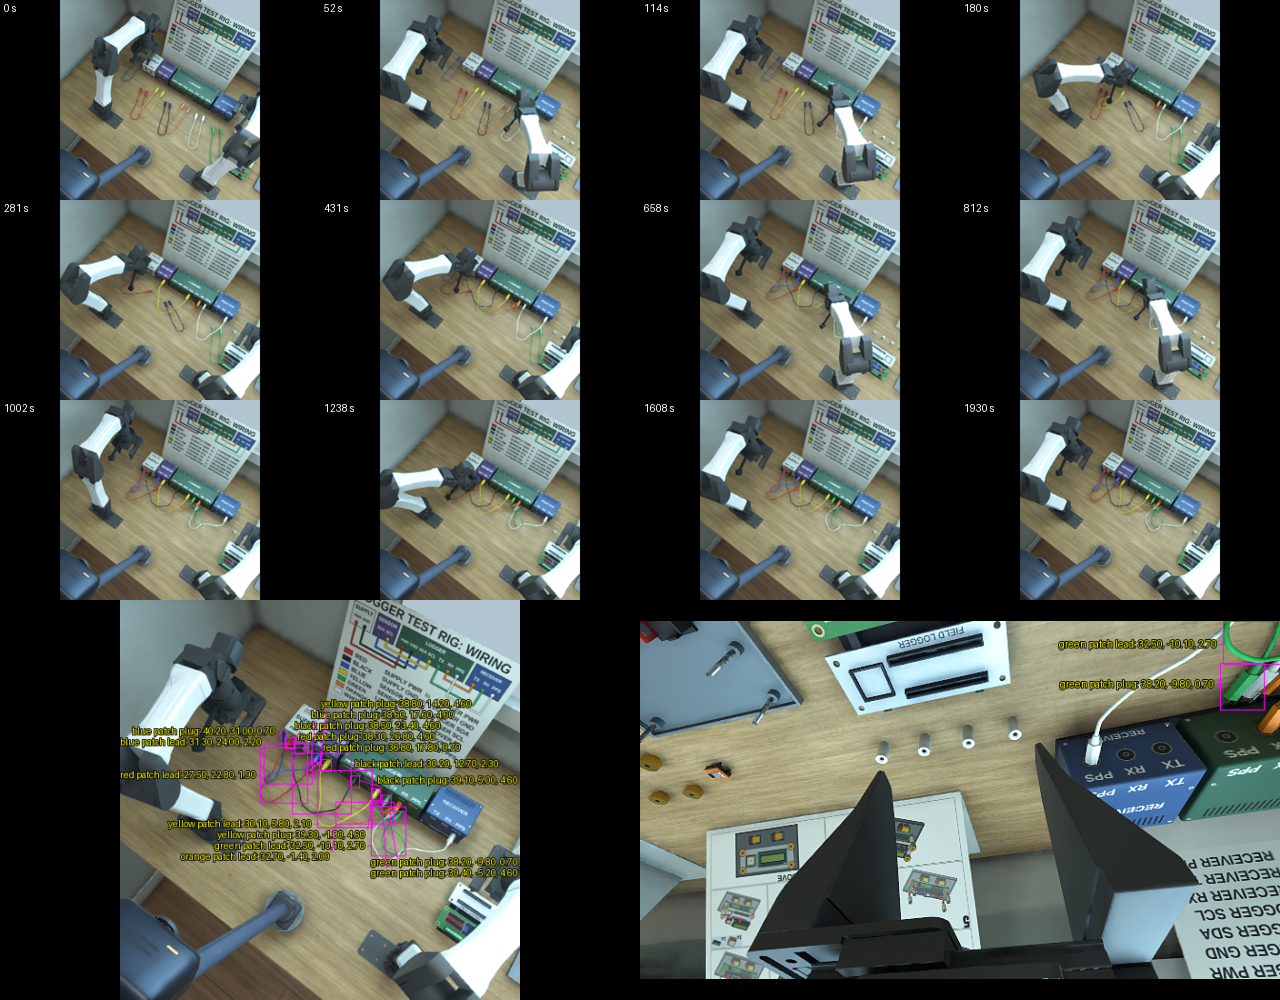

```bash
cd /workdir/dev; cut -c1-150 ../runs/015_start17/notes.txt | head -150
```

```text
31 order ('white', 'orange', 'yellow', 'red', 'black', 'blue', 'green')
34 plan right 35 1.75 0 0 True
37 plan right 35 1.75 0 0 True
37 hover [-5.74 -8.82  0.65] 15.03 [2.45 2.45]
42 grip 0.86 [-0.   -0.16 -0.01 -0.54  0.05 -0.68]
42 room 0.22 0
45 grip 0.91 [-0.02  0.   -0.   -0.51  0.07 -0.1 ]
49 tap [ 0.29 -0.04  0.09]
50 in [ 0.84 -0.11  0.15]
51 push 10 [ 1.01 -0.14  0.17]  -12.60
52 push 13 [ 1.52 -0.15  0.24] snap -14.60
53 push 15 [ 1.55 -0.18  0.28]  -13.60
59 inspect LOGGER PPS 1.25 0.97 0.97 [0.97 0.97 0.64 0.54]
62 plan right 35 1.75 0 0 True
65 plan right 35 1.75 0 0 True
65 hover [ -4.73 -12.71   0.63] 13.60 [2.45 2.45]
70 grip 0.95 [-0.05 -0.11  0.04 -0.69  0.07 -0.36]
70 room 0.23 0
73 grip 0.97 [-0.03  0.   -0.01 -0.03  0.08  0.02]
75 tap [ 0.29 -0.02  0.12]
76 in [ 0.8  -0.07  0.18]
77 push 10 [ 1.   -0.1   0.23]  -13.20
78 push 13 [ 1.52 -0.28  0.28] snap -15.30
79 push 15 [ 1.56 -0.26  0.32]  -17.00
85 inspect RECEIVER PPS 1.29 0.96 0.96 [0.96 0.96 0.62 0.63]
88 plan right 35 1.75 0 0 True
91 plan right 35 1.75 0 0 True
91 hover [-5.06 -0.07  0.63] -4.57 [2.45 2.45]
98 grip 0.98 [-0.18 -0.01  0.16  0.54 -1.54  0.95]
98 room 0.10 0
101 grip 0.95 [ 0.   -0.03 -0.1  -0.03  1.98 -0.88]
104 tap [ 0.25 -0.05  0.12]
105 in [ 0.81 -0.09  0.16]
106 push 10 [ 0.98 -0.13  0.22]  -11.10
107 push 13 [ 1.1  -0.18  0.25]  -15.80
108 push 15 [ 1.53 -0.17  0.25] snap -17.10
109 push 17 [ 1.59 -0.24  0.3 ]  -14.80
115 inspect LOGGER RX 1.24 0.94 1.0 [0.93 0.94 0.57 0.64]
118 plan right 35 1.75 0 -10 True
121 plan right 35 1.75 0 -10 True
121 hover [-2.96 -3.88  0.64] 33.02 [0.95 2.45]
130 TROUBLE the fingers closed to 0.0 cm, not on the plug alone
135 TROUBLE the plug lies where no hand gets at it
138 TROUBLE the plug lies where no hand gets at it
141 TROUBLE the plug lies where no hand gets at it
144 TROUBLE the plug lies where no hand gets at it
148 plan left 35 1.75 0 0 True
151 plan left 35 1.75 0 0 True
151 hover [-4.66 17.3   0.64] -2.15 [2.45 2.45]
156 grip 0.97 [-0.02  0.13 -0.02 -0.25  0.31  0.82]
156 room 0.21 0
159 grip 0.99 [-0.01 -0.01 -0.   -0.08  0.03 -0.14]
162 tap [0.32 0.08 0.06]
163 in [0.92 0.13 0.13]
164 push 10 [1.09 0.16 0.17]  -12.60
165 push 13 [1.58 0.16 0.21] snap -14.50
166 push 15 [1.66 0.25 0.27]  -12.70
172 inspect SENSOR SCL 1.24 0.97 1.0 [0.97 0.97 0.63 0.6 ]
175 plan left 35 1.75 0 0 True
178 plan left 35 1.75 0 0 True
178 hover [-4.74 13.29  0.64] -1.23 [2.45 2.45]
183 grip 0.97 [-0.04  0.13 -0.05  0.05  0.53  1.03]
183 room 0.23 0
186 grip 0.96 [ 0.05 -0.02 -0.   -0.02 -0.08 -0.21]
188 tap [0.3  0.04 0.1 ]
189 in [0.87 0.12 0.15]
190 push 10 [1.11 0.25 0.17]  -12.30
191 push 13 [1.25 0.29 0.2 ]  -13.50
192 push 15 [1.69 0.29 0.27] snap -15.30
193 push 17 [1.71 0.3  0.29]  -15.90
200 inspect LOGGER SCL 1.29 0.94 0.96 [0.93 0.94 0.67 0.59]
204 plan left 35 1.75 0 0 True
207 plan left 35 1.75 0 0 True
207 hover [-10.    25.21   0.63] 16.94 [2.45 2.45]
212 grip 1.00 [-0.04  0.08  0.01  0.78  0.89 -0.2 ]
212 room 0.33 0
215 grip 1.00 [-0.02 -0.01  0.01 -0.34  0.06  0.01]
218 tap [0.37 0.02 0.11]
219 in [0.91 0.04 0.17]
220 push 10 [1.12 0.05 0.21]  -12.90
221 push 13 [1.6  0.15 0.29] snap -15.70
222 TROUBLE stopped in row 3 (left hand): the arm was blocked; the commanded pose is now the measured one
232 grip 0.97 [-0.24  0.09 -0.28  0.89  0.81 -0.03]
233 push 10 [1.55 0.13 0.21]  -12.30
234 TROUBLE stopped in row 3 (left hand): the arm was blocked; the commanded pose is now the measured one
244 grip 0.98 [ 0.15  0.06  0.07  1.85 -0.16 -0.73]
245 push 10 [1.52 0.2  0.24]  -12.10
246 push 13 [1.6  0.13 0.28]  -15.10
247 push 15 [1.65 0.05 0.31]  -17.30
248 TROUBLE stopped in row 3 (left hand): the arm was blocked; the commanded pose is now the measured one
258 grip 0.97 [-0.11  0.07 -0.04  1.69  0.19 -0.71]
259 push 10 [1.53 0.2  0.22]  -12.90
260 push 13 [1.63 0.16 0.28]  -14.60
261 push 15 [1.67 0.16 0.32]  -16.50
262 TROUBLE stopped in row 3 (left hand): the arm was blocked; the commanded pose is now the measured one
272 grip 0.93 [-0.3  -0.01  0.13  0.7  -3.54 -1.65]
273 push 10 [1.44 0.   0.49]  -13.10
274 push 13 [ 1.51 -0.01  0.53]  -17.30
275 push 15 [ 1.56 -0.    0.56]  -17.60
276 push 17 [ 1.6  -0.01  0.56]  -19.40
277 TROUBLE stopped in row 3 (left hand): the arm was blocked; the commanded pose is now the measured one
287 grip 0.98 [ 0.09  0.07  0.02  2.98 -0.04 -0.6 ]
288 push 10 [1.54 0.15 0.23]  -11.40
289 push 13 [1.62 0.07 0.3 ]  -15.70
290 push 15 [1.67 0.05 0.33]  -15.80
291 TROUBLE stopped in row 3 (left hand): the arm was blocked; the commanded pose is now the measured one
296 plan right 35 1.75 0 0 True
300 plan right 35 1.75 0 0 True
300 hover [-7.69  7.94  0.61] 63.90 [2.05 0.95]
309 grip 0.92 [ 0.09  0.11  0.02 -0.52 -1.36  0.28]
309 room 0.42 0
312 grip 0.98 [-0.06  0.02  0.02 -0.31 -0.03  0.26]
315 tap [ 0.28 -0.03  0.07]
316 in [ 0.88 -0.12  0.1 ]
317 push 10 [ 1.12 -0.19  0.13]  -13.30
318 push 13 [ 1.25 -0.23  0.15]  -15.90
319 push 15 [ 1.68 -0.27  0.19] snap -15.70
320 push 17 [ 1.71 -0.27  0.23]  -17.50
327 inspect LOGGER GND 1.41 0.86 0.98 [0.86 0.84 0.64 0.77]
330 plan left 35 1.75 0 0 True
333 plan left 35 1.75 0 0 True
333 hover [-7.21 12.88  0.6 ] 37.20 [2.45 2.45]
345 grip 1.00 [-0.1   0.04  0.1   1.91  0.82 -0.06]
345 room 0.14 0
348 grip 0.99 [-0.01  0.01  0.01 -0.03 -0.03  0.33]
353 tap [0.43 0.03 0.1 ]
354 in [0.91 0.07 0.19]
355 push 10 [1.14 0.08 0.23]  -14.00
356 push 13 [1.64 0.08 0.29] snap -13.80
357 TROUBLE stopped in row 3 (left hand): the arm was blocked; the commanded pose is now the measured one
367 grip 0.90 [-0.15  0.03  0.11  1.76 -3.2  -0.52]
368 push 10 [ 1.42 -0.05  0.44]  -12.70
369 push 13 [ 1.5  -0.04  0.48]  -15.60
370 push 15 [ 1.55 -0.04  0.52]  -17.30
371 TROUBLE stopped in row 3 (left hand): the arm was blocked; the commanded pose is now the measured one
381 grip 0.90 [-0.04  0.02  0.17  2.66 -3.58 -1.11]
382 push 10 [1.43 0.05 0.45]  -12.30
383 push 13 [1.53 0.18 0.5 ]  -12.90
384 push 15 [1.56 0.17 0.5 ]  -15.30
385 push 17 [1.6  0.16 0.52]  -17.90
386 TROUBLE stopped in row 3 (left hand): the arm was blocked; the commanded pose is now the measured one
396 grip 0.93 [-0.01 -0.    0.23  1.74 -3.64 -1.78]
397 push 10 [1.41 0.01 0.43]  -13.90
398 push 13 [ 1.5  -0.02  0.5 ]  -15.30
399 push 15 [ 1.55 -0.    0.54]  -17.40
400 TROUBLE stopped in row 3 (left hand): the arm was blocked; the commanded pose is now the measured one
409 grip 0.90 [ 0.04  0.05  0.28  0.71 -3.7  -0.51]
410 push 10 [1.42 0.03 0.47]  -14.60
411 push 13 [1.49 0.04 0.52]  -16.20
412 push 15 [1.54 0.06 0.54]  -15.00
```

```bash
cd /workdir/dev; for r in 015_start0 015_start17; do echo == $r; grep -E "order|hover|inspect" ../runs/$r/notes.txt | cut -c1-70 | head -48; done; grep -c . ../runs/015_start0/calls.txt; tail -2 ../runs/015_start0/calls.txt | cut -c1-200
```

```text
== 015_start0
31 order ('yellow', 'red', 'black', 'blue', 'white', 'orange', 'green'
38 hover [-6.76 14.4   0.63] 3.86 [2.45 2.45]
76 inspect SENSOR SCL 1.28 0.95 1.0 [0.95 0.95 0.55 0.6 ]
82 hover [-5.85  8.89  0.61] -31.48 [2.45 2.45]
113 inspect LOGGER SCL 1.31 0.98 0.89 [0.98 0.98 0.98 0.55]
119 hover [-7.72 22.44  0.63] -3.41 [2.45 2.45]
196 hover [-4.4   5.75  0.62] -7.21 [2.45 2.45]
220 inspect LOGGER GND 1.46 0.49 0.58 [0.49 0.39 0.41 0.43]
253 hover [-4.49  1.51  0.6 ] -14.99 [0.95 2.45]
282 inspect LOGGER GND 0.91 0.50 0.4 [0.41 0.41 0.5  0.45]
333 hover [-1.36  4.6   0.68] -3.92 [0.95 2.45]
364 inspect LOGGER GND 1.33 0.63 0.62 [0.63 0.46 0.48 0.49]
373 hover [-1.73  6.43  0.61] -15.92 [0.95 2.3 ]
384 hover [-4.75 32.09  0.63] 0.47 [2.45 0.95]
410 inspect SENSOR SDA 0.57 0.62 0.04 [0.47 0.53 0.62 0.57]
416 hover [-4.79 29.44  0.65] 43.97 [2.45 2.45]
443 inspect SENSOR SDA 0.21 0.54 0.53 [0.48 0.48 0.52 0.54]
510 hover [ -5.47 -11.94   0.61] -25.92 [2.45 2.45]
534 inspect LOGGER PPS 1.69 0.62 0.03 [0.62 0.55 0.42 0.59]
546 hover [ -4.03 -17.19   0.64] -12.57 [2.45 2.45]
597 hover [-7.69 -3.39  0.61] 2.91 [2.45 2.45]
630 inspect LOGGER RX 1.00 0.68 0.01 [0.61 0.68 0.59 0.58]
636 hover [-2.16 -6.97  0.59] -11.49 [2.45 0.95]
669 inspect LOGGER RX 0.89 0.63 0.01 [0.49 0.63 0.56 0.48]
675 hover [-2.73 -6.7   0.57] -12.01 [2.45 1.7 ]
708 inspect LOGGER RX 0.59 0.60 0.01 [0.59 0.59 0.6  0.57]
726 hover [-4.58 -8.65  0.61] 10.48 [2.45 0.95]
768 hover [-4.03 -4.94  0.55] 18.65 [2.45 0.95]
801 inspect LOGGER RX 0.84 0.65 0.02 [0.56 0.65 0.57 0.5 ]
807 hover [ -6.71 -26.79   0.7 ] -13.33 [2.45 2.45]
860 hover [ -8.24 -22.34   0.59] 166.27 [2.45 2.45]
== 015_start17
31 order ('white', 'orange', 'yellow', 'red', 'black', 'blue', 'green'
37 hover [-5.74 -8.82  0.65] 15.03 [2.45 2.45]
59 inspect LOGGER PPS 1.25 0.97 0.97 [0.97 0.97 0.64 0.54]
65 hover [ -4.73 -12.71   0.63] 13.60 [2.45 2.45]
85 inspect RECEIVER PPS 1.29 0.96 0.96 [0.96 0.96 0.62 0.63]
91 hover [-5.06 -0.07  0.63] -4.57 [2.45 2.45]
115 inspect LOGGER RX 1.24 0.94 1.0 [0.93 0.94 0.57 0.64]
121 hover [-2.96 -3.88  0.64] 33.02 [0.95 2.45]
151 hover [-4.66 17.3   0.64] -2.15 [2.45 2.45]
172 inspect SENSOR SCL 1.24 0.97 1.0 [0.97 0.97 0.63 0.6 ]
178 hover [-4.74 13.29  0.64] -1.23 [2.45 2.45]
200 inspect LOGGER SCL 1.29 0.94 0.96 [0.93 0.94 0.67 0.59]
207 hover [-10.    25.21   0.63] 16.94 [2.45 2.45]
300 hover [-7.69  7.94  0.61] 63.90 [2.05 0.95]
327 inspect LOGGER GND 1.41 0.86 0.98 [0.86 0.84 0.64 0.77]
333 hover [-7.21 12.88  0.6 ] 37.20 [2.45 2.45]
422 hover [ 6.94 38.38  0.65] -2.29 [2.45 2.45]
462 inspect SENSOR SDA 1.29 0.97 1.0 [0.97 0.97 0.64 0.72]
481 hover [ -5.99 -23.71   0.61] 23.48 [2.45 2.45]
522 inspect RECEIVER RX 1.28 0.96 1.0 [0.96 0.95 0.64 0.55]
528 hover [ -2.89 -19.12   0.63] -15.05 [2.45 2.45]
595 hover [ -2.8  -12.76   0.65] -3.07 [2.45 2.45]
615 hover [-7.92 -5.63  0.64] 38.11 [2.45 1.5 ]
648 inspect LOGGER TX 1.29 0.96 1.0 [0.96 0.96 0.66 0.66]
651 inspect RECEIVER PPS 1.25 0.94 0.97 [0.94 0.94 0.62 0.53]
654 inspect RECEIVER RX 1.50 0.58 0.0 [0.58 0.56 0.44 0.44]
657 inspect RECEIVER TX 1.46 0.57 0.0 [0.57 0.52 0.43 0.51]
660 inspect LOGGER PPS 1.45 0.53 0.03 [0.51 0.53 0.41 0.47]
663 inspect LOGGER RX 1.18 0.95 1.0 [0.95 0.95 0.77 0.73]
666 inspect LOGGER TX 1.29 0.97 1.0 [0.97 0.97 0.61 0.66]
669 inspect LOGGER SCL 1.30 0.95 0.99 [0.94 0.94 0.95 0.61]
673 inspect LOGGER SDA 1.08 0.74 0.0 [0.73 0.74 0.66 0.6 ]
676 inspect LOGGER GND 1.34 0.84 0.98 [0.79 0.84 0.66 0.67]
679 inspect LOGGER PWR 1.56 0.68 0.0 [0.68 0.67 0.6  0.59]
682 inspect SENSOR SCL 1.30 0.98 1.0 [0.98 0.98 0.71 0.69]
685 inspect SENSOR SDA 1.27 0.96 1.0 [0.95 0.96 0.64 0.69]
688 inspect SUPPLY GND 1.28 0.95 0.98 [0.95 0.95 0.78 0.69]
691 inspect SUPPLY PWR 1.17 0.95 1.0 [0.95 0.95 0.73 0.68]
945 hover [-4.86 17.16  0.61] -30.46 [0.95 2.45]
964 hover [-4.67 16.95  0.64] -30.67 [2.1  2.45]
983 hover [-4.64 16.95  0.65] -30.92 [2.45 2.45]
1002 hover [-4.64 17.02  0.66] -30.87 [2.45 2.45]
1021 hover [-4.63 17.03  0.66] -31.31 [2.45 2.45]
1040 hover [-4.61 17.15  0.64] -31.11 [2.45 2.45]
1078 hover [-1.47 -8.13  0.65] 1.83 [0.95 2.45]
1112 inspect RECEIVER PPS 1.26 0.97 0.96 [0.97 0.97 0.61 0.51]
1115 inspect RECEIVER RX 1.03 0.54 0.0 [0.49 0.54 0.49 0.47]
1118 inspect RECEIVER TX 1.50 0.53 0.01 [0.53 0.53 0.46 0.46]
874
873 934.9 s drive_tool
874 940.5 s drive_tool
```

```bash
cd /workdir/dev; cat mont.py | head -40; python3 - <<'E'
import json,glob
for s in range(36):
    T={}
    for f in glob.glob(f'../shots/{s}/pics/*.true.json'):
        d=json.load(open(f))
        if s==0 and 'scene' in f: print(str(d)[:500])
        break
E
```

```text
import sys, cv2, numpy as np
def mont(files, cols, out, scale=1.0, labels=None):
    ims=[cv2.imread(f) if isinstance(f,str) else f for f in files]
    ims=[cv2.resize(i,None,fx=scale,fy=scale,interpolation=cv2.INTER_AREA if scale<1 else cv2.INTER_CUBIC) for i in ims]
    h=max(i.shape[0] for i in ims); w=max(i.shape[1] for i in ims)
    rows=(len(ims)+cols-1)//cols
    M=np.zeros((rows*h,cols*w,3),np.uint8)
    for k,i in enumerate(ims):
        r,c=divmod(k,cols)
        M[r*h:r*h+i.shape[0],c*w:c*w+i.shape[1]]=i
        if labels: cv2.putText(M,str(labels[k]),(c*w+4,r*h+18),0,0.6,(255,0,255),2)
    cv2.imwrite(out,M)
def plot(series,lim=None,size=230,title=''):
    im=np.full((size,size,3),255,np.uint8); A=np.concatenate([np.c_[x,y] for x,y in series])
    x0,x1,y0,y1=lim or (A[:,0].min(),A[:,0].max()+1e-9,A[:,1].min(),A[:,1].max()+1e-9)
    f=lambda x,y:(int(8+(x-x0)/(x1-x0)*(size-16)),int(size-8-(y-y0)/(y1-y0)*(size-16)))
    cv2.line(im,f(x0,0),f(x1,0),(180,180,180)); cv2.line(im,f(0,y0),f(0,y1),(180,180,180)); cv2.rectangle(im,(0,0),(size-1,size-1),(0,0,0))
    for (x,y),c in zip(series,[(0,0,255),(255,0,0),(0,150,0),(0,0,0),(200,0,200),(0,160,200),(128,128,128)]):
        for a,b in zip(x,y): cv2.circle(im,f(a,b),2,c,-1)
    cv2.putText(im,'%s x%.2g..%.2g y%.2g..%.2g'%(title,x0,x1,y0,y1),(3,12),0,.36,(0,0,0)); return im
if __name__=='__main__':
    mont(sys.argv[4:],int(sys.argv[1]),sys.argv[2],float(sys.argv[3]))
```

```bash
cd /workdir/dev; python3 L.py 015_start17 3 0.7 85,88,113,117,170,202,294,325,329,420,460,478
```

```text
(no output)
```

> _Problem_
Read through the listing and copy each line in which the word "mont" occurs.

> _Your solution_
cd /workdir/dev; cat mont.py | head -40; python3 - <<'E'
def mont(files, cols, out, scale=1.0, labels=None):
    mont(sys.argv[4:],int(sys.argv[1]),sys.argv[2],float(sys.argv[3]))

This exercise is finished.